Open set is countable union of disjoint open balls

[dreamtheater]

In R, every nonempty open set is the disjoint union of a countable collection of open intervals. (Royden/Fitzpatrick, 4th edition)

What is the most general setting in which every open set is a disjoint union of countable collection of open balls (or bases)? In R^n? In metric spaces? In second countable topological spaces?

The above theorem in R took me by surprise when I saw it for the first time.

 

[quasar987]

What is the proof of this fact in R? Let U be some open set in R. For every x in U, let I_x be the largest open interval containing x and contained entirely in U. Then for x and y in U, either I_x and I_y are equal or disjoint. Moreover, if I_x and I_y are disjoints, then by density of Q in R, they both contain a rational number that the other does not contain. So the set \{I_x:x\in U\} is countable and its elements are disjoint open intervals whose union is U. q.e.d.

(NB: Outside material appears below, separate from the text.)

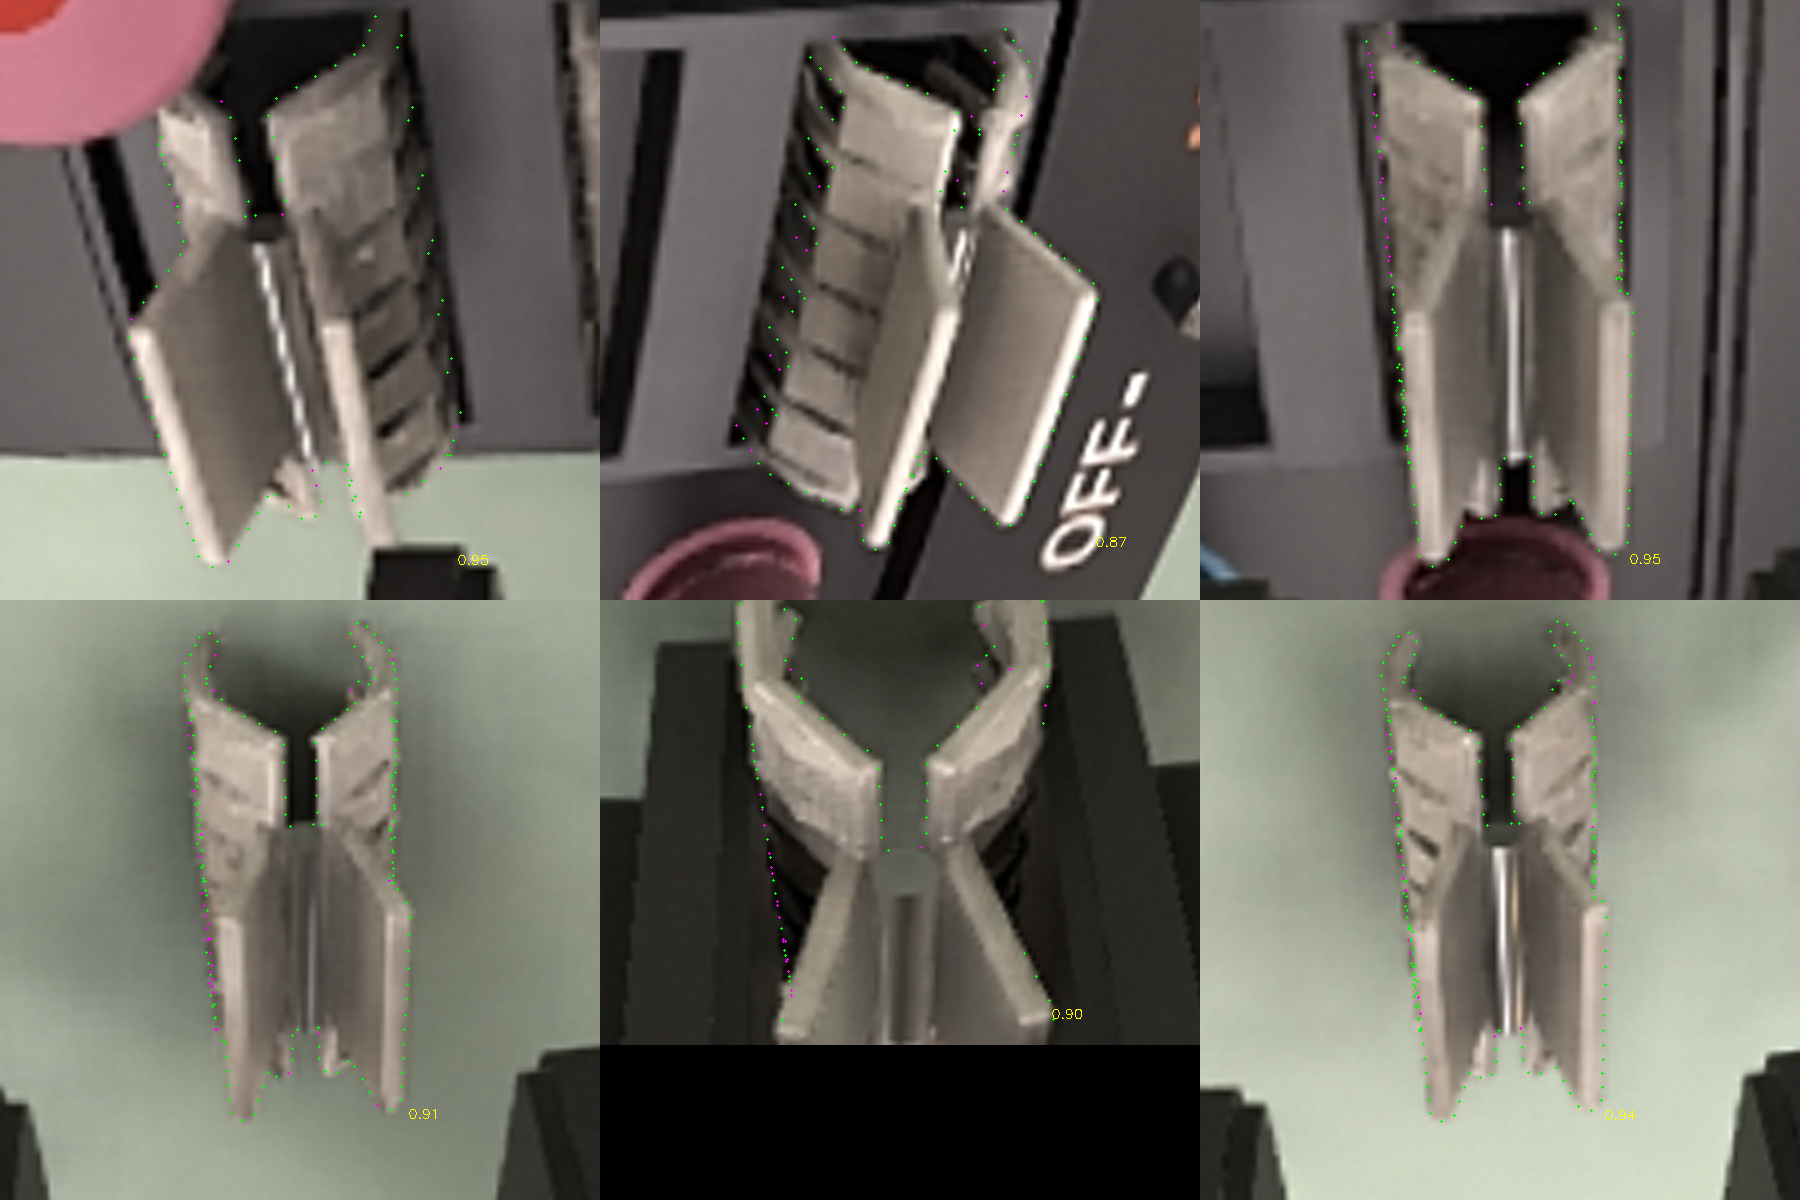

(By the way, notice that I_x is just the connected component of U containing x.)

In light of this, it seems to me that the only ingredient necessarily is separability:

Let X be a separable topological space. This means X admits a dense countable subset D. Let U be open in X. For each x in X, let C_x be the connected component of U containing x. Then for x and y in U, either C_x and C_y are equal or disjoint. Moreover, if C_x and C_y are disjoints, then by density of D] in X, they both contain an element of D that the other does not contain. So the set \{C_x:x\in U\} is countable and its elements are disjoint open subsets of X whose union is U.

 

[quasar987]

Ah, no. For this proof, we also need to add on X the hypothesis that the connected components of U will be open. This will be the case for instance if X is locally path connected.

Indeed, consider the following counter-example. Let Q have the subspace topology inherited by R. Let r<s be any two irrational numbers. Then U:=]r,s[\cap \mathbb{Q} is open in Q but its connected components are all the singletons {q} with q rational and contained in ]r,s[. By by density of the irrationals in R, none of the {q} are open in Q.